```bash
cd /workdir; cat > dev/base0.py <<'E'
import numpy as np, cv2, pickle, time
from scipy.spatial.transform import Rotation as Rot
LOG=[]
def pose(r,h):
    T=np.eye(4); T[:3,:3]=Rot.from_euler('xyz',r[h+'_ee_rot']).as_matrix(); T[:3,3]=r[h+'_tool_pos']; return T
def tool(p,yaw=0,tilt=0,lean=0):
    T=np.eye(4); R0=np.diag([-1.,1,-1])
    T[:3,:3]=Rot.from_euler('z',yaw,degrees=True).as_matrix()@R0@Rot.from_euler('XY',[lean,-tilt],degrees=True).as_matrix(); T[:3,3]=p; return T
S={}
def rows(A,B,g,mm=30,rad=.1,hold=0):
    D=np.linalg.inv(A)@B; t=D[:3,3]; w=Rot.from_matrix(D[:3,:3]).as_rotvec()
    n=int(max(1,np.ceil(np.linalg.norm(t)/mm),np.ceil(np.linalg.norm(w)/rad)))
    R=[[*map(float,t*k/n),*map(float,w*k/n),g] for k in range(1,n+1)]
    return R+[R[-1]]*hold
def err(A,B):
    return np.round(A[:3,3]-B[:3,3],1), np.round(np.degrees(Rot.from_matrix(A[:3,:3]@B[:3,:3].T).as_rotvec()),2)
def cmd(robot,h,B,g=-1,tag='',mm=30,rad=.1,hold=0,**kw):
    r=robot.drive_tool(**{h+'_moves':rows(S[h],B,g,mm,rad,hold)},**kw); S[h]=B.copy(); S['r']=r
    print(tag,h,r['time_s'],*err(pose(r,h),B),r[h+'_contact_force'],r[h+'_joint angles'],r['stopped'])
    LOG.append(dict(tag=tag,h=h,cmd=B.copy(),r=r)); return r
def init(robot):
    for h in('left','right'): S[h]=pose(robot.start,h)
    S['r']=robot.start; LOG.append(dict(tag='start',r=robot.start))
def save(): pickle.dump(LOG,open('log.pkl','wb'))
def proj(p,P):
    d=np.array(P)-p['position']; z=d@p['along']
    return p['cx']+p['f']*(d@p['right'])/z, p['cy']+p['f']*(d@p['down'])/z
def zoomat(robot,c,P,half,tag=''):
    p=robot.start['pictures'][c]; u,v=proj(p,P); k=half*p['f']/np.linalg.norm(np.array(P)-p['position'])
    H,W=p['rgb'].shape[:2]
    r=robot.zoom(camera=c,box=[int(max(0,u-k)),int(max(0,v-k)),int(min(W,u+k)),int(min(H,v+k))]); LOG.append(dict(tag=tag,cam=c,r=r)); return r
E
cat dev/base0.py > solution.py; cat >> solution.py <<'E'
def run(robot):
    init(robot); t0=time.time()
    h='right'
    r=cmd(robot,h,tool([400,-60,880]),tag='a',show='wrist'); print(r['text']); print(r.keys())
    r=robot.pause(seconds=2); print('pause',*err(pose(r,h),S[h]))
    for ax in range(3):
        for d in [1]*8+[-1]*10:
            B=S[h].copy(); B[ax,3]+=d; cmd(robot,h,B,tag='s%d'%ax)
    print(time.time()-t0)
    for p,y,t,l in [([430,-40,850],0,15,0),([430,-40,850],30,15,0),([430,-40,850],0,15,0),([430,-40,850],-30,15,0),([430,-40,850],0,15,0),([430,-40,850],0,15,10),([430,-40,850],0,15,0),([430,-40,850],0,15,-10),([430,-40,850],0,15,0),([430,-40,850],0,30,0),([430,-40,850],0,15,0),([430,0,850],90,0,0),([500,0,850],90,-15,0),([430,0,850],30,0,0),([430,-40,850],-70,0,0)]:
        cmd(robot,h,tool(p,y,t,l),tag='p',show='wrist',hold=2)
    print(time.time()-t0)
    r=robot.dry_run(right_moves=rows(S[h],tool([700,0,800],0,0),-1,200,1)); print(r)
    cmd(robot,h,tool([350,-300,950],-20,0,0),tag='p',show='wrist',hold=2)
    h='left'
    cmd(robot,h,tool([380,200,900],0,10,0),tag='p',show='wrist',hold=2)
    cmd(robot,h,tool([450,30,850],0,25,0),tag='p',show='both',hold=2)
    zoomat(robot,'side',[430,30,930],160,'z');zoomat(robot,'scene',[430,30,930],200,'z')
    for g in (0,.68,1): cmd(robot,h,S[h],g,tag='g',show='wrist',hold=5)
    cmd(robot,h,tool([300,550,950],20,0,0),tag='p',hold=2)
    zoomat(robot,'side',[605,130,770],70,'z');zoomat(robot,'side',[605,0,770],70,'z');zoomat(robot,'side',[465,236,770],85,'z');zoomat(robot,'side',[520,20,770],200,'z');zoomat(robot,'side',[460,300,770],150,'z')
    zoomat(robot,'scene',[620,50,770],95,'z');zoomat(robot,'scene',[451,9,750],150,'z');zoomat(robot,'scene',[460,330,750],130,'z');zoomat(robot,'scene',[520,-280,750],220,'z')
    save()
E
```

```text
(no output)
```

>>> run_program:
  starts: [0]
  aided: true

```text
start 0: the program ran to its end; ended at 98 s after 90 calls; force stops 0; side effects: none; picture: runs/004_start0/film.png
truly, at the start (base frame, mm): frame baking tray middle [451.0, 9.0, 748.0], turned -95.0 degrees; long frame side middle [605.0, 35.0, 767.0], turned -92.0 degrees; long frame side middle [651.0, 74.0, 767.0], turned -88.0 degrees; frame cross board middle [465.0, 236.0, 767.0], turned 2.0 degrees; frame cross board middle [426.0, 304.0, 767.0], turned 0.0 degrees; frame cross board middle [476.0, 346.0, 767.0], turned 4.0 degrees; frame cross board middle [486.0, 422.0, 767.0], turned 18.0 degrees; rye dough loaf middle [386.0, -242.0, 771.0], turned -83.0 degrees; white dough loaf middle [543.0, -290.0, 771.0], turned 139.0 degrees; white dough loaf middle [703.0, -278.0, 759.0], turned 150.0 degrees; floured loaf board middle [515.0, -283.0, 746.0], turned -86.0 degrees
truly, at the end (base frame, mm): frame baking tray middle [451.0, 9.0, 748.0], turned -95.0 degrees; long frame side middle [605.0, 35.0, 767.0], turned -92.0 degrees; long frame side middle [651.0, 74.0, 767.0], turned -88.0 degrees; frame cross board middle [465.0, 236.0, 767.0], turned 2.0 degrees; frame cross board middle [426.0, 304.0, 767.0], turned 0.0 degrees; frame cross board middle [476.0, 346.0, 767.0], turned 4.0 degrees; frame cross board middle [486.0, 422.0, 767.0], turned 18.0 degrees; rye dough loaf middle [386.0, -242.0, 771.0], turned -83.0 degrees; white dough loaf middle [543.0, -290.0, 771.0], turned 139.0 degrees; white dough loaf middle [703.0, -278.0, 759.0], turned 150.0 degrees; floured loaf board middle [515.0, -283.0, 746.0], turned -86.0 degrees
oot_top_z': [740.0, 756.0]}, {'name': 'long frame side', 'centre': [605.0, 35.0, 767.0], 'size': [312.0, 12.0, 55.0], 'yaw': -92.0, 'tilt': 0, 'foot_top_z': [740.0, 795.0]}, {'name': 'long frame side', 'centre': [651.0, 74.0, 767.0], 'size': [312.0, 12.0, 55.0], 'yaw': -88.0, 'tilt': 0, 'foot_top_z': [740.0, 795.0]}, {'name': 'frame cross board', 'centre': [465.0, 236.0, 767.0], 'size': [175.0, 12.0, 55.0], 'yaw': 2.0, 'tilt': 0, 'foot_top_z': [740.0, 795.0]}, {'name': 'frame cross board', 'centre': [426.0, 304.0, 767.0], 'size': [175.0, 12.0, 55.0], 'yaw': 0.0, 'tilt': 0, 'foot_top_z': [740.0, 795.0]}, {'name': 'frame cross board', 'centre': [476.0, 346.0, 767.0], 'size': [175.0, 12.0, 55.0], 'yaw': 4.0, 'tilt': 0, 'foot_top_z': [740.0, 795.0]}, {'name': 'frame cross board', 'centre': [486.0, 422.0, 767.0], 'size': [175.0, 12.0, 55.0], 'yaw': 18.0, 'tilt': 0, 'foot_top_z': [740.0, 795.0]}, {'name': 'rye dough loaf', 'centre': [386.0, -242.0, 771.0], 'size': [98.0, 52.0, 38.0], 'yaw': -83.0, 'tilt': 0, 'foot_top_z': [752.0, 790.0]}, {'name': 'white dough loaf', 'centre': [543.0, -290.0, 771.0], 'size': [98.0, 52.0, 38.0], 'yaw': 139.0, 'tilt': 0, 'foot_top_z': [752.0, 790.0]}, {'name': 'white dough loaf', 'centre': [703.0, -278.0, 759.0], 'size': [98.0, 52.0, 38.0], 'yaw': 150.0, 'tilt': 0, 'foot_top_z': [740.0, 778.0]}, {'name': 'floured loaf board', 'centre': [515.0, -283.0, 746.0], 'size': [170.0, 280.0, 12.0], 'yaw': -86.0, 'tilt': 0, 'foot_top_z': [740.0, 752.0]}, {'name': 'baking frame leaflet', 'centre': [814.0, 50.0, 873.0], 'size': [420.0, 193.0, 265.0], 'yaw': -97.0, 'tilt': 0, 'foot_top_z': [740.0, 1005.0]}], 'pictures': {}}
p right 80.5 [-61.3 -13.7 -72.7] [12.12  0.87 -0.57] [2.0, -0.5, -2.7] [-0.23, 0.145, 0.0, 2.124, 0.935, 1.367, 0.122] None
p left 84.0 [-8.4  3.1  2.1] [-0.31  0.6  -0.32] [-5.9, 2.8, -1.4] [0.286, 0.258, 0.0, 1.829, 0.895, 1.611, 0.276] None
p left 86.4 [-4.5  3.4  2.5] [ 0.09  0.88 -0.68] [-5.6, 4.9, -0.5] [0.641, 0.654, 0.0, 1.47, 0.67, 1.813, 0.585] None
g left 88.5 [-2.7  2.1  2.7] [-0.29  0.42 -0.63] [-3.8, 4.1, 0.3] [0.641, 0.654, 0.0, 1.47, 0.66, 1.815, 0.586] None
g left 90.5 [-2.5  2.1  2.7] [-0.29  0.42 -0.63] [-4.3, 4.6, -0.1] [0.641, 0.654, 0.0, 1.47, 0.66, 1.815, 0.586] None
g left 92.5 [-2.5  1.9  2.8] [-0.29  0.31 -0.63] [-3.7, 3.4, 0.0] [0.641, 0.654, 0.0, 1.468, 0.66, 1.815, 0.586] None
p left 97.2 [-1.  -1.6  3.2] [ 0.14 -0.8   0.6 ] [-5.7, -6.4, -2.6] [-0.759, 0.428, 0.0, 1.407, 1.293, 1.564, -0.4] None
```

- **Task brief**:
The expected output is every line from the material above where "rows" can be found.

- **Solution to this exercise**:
def rows(A,B,g,mm=30,rad=.1,hold=0):
    r=robot.drive_tool(**{h+'_moves':rows(S[h],B,g,mm,rad,hold)},**kw); S[h]=B.copy(); S['r']=r
    r=robot.dry_run(right_moves=rows(S[h],tool([700,0,800],0,0),-1,200,1)); print(r)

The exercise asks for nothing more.